Al dominio de Beethoven a lo largo de la modernidad postilustrada -que incluye el Romanticismo, el Postromanticismo y las grandes corrientes de estética musical del Novecientos- se responde en las ultimas décadas con la elevación de Mozart al Olimpo Postmoderno*.
* Ya el Neoclasicismo, en especial Igor Stravinski, constituyo un adelanto en esta dirección. La década de los años veinte parece presagiar la crisis de la modernidad y de las vanguardias de los años ochenta del pasado siglo. Las invectivas de Stravinski contra Beethoven, responsable a su entender de la música romántica, y de su énfasis en la emoción y la expresión (dos palabras prohibidas por la estética y la poética stravinskiana de su periodo neoclásico), son bien conocidas.
Hoy, todo Mozart, produce al parecer una conmoción mas nuclear, o una emoción mas espontanea que la totalidad de la obra de Ludwig van Beethoven (de la cual se pone siempre a salvo su producción tardía: sus últimas sonatas y cuartetos) (…) Todo Mozart enciende y enardece… mientras que, (…) el estilo heroico propio y característico del llamado “periodo medio” de Ludwig van Beethoven cotiza algo a la baja. No encaja del todo bien con las sensibilidades contemporáneas, algo ambiguas en cuestiones sexuales, estéticas y morales. El modo afirmativo, extraordinariamente viril de la música de Beethoven se aviene peor con las sensibilidades ambivalentes y hermafroditas de nuestro tiempo que la música de Wolfgang Amadeus Mozart (…) una música (…) en cuyos momentos más sublimes y solemnes (…) puede advertirse cierta disposición cercana al mito de Eco y Narciso: una sensualidad estremecida en el deleite del propio hallazgo que suscita de forma espontanea la repetición de la frase musical en forma de eco: lo que produce en el receptor un placer estético inmenso.

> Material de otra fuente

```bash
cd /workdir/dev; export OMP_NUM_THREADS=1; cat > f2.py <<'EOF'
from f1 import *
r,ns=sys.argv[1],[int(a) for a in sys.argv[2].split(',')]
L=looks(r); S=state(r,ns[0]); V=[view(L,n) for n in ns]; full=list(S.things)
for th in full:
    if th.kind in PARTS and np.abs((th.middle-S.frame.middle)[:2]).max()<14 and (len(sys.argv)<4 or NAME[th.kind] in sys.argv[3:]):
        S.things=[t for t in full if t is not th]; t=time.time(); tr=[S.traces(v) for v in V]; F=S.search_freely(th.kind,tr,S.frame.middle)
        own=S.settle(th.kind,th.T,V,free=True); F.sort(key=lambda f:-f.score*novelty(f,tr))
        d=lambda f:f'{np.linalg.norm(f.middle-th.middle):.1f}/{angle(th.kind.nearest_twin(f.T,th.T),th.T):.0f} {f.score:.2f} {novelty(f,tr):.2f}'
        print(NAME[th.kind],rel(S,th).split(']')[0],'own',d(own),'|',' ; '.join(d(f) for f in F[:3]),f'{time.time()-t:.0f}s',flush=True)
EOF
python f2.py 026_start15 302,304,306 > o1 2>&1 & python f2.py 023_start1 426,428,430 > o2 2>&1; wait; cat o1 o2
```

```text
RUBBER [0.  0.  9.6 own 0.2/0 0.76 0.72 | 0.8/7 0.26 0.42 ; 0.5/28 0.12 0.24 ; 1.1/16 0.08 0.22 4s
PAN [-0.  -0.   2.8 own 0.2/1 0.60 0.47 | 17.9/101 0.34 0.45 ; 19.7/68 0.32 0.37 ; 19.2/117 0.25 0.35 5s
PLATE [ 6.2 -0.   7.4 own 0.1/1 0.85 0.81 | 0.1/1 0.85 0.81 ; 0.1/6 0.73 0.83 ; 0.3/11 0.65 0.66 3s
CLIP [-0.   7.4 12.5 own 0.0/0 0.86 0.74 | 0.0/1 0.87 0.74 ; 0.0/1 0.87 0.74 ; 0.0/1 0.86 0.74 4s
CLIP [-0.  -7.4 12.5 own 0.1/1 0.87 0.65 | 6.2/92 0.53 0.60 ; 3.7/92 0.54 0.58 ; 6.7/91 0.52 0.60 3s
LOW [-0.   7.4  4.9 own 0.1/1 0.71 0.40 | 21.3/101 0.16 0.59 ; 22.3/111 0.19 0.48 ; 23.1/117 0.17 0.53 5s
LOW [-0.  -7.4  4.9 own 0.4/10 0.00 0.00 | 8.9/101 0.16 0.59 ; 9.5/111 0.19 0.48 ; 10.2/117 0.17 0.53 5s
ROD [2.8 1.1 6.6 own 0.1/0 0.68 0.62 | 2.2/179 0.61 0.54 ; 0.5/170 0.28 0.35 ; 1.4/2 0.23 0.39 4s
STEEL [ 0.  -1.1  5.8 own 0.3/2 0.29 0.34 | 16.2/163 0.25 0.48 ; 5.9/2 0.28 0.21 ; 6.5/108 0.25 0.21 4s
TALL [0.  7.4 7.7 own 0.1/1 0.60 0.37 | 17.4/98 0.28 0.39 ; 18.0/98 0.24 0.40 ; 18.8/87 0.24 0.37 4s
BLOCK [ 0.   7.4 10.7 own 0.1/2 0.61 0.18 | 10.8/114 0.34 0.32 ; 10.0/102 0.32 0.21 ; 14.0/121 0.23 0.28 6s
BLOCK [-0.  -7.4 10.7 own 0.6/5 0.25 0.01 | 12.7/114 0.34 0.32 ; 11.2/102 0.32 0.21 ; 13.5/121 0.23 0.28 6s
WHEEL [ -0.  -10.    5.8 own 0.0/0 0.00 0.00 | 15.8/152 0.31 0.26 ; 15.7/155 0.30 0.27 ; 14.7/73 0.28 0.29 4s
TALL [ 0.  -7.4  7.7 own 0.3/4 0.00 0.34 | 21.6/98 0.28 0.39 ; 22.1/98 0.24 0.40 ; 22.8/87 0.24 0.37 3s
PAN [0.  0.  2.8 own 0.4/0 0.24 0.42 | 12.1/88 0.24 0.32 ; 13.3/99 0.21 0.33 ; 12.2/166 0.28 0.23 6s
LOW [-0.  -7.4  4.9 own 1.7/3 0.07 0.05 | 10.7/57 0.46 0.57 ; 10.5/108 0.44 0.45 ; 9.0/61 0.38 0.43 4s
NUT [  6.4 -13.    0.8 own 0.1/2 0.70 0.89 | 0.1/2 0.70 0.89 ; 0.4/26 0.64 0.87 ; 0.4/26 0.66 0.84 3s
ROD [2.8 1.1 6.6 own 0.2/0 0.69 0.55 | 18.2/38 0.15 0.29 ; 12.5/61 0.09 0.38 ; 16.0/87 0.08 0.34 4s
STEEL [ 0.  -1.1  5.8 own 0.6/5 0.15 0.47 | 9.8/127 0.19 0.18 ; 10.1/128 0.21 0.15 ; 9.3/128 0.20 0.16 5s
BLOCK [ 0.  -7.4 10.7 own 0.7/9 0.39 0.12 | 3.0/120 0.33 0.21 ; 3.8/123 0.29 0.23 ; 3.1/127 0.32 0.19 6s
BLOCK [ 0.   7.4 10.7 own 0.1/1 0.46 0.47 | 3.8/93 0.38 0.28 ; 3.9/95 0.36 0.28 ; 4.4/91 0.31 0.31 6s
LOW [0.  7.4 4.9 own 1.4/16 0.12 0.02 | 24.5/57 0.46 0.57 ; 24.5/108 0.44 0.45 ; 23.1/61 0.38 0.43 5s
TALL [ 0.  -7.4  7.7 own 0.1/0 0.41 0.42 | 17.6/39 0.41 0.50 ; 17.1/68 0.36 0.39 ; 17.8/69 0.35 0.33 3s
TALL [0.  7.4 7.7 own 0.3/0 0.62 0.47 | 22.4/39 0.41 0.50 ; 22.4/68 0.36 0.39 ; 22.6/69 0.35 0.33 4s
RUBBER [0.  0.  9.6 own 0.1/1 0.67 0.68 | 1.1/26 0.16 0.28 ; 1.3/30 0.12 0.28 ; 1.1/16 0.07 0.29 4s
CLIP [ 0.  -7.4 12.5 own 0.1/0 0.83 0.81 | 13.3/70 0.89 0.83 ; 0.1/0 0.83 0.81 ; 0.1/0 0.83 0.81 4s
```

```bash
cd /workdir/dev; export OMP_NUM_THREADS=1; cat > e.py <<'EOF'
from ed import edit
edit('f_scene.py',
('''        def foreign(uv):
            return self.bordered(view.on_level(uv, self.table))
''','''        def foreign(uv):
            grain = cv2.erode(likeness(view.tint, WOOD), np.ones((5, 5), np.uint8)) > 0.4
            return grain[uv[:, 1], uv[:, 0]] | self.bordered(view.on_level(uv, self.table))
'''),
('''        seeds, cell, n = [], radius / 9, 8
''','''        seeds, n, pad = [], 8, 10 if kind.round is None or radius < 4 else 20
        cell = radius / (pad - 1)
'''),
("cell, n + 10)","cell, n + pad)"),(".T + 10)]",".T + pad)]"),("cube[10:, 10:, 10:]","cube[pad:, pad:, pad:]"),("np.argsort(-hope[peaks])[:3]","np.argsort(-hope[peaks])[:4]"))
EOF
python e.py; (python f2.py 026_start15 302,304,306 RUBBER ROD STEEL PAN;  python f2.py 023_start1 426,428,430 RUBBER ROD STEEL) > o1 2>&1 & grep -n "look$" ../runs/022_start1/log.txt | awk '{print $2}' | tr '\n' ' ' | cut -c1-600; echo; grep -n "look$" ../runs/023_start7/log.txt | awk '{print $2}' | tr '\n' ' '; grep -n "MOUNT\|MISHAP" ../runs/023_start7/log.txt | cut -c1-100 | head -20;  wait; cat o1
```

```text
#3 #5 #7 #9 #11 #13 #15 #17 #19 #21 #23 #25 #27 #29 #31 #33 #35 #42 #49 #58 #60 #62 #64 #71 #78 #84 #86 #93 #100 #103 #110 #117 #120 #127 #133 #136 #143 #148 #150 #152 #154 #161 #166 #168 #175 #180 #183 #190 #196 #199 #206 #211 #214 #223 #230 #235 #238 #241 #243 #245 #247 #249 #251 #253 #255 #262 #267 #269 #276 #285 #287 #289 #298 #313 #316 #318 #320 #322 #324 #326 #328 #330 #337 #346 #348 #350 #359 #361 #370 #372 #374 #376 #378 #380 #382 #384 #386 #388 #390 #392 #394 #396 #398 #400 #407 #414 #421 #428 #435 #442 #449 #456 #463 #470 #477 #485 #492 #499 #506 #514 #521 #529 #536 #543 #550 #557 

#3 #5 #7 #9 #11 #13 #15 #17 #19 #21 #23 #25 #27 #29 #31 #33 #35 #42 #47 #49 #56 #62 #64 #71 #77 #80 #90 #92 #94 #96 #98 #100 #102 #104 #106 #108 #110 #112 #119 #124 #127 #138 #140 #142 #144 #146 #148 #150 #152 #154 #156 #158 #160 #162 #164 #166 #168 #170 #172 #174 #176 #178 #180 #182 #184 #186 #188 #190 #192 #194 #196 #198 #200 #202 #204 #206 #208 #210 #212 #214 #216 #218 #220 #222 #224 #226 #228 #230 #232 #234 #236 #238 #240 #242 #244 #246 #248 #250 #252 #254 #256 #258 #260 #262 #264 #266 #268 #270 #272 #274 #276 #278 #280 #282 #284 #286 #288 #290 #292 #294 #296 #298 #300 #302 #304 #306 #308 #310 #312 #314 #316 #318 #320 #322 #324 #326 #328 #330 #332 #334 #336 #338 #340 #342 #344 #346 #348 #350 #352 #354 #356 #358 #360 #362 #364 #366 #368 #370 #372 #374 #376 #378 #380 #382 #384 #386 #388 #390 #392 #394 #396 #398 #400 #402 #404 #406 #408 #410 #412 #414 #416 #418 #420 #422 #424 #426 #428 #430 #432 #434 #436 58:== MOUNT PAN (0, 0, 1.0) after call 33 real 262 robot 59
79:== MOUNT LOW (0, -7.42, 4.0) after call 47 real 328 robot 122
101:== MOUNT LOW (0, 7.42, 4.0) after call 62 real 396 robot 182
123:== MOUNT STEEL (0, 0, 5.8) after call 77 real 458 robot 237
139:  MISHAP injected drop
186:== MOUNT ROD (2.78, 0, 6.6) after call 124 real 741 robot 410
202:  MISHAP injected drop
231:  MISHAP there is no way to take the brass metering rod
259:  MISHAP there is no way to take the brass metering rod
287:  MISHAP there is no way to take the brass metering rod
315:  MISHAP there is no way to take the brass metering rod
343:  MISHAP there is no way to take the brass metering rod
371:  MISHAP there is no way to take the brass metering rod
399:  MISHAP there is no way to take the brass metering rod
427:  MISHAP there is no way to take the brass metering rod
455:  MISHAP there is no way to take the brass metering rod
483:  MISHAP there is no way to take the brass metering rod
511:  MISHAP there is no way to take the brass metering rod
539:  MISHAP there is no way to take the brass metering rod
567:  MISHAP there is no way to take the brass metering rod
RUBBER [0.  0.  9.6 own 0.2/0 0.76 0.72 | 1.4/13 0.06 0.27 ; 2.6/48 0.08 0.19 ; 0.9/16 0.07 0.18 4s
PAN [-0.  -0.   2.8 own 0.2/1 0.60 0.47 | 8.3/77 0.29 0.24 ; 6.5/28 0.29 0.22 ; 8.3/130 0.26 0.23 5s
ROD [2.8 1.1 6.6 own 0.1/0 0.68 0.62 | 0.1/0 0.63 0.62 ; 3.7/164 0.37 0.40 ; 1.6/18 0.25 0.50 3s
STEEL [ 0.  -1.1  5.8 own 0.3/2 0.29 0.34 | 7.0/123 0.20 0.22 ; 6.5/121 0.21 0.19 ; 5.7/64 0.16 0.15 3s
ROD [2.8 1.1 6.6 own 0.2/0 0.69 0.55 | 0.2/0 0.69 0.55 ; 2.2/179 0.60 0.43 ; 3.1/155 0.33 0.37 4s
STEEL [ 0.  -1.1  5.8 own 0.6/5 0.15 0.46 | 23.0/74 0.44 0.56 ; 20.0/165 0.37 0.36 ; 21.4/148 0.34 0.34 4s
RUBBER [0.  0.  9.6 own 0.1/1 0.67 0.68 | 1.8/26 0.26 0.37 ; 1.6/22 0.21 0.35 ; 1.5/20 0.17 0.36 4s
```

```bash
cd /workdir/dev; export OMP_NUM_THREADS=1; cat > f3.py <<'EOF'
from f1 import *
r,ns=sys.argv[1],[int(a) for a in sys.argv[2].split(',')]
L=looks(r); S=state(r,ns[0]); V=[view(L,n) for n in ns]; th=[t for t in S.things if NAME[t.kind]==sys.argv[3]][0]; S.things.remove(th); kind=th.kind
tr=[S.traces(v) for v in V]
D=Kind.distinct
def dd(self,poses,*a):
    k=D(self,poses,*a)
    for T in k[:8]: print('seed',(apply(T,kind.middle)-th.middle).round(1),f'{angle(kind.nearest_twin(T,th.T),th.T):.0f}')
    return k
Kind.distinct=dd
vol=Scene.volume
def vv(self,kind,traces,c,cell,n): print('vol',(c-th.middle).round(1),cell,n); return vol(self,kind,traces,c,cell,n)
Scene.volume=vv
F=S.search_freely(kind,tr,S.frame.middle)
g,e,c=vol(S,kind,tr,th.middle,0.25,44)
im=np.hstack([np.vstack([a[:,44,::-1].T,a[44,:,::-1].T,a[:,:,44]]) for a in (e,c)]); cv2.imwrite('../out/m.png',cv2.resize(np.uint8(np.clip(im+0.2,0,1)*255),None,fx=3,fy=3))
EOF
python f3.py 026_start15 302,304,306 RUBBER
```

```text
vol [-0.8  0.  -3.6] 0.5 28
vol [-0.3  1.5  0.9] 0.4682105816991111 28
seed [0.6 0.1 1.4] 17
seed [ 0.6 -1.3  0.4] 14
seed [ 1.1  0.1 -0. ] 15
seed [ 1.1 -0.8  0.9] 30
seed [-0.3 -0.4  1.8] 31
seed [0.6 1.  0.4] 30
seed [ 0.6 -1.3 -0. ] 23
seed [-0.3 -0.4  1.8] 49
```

Los oídos actuales, hipersensibles a todo gesto impostado, pueden sentirse amedrentados o enfriados ante las gesticulaciones teatrales que se advierten con suma frecuencia en Beethoven. Y no es que a la sensibilidad de hoy le disguste la gesticulación teatral, incluso exagerada hasta el absurdo. Solo que esa característica neobarroca del gusto contemporáneo exige siempre del que propende a una actitud de perpetuo poseur una condición inexcusable: la ironía que se descarga a tiempo sobre el propio sujeto sorprendido en el acto mismo de su enervante propensión al más salvaje histrionismo. De manera que la pretensión de fantaseada grandeza quede siempre corrompida por la carcajada del comediante que a la vez la eleva hasta lo descomunal y la derrumba en el más desolado vacio.
Fortunato l'uom che prende
ogni cosa pel buon verso,
e tra i casi e le vicende
da ragion guidar si fa.
Quel che suole
altrui far piangere
fia per lui cagion di riso,
e del mondo in mezzo
ai turbini bella calma
troverà.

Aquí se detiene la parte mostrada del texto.